13. ### Papabravo Expert

Feb 24, 2006
10,137
1,786
I apologize gnetlemen. It seems that I was focused on the topology of the circuit and missed the input symbols. The circuit, as drawn, makes very little sense either as a practical circuit or a pedagogical tool.

14. ### JoeJester AAC Fanatic!

Apr 26, 2005
3,373
1,157
The original poster, a computer major, posed the question yet doesn't see the purpose of the circuit ... other than it's another problem the instructor wants them to solve.

I can see papabravo's solution as being valid for low level signal applications and yet, I can see pebe's solution as being valid as an event trigger in the computer industry.

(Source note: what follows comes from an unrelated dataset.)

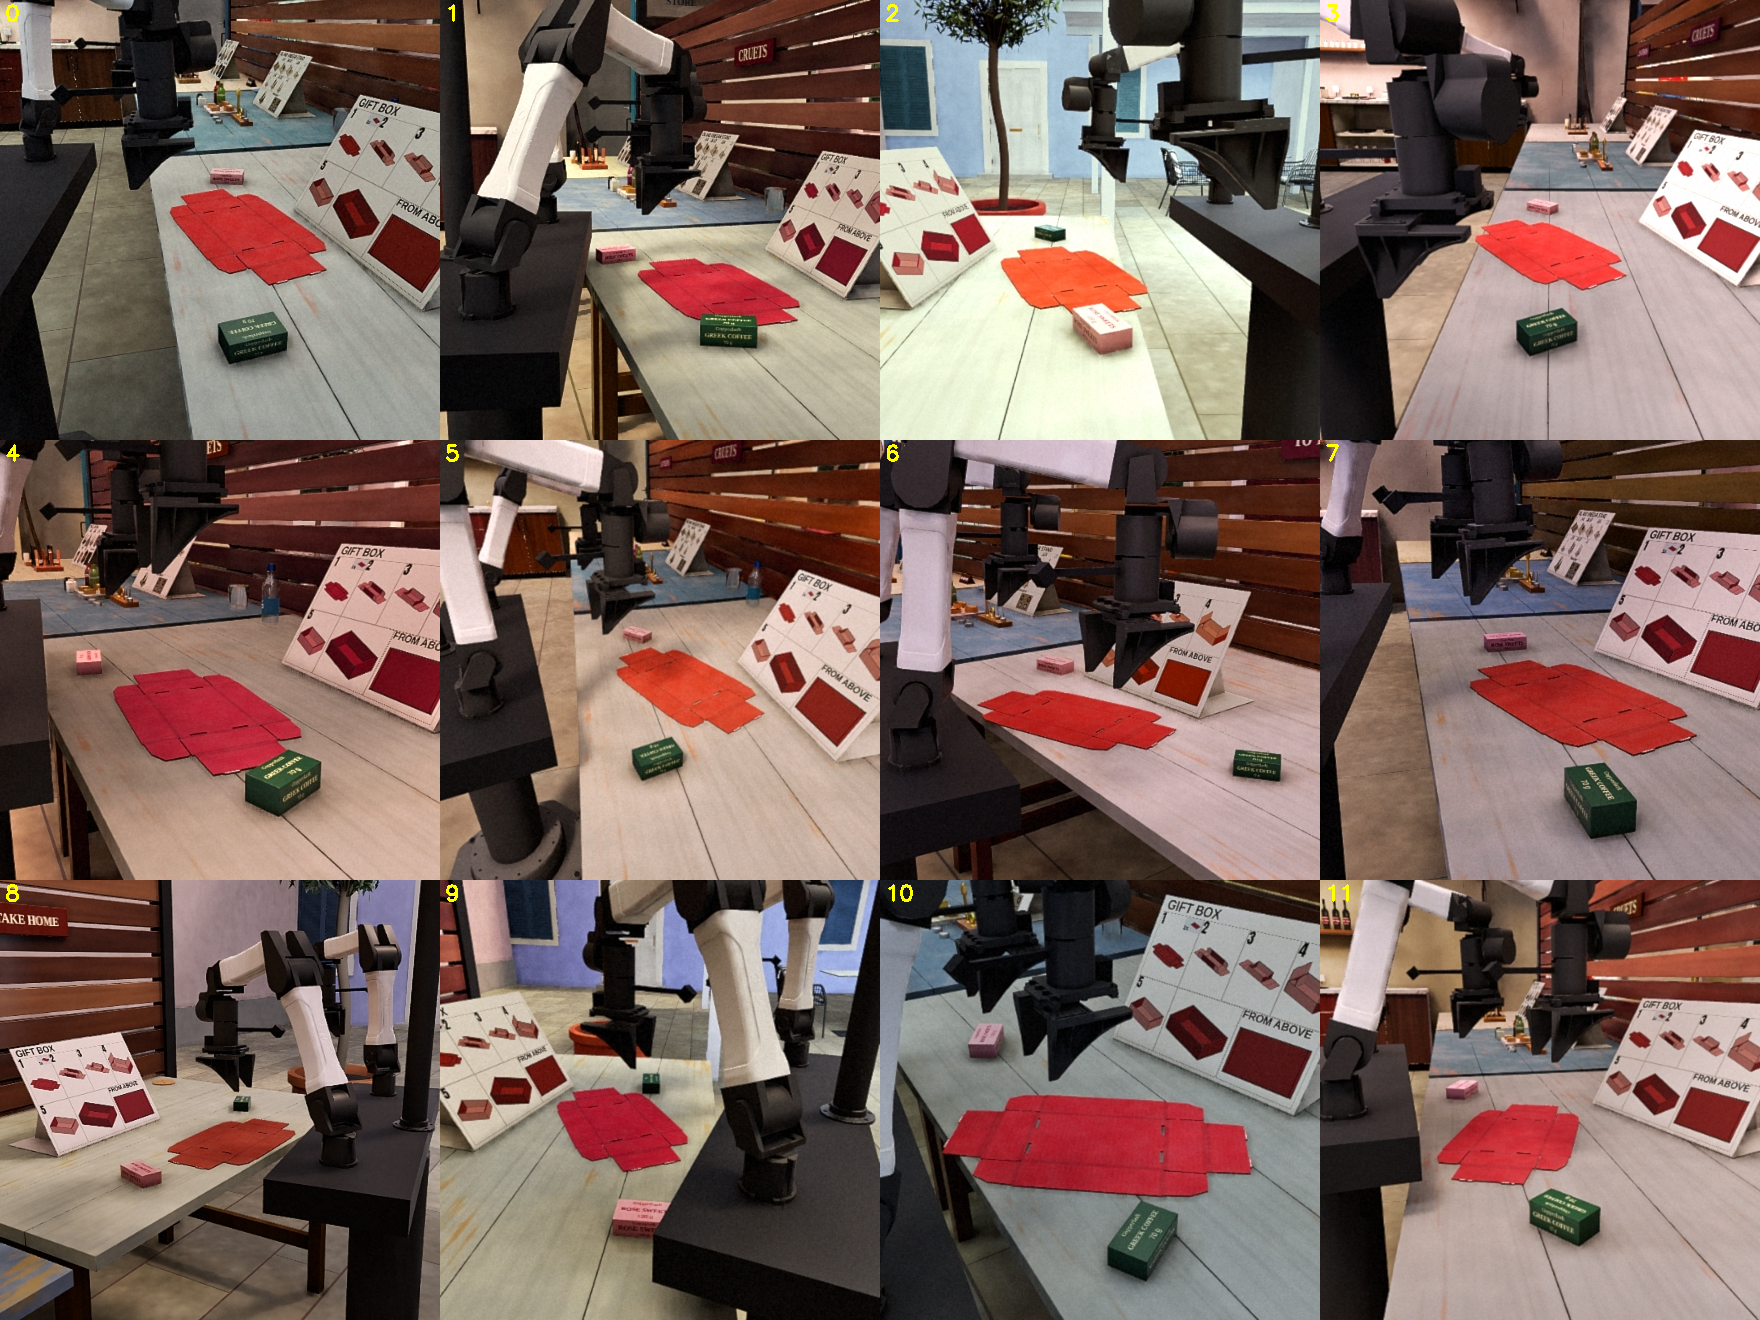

The original poster hasn't described the application for which this circuit is used, maybe, just maybe, validating an application in the computer field would help the original poster more.

15. ### pebe AAC Fanatic!

Oct 11, 2004
628
3
U1 does not behave linearly as an attenuator or an amplifier would, nor does its action follow any law. So it is impossible to determine W in terms of X.

Gunes, I suggest you go back to the questioner and ask him to explain the reasoning behind his question.

16. ### Papabravo Expert

Feb 24, 2006
10,137
1,786
...nor does its action follow any law...

When I simulate U1 it looks very much like a schmitt trigger. The thresholds are not symmetric about ground and the saturation voltages depend on the opamp chosen and the supply voltages. It is nonlinear for sure but a long ways from indeterminate.

17. ### beenthere Retired Moderator

Apr 20, 2004
15,815
282
Hi,

Taking closer look at the pin numbers cited in U1, my guess it that it is a poorly written question. No op amp has that pinout. I might guess that it's supposed to be a follower with gain, rather than the mess shown. That is really not the way to make an inverter with gain. Convertion has the non-inverting input above the inverting. U1 makes sense (ignoring the pin numbers) that way.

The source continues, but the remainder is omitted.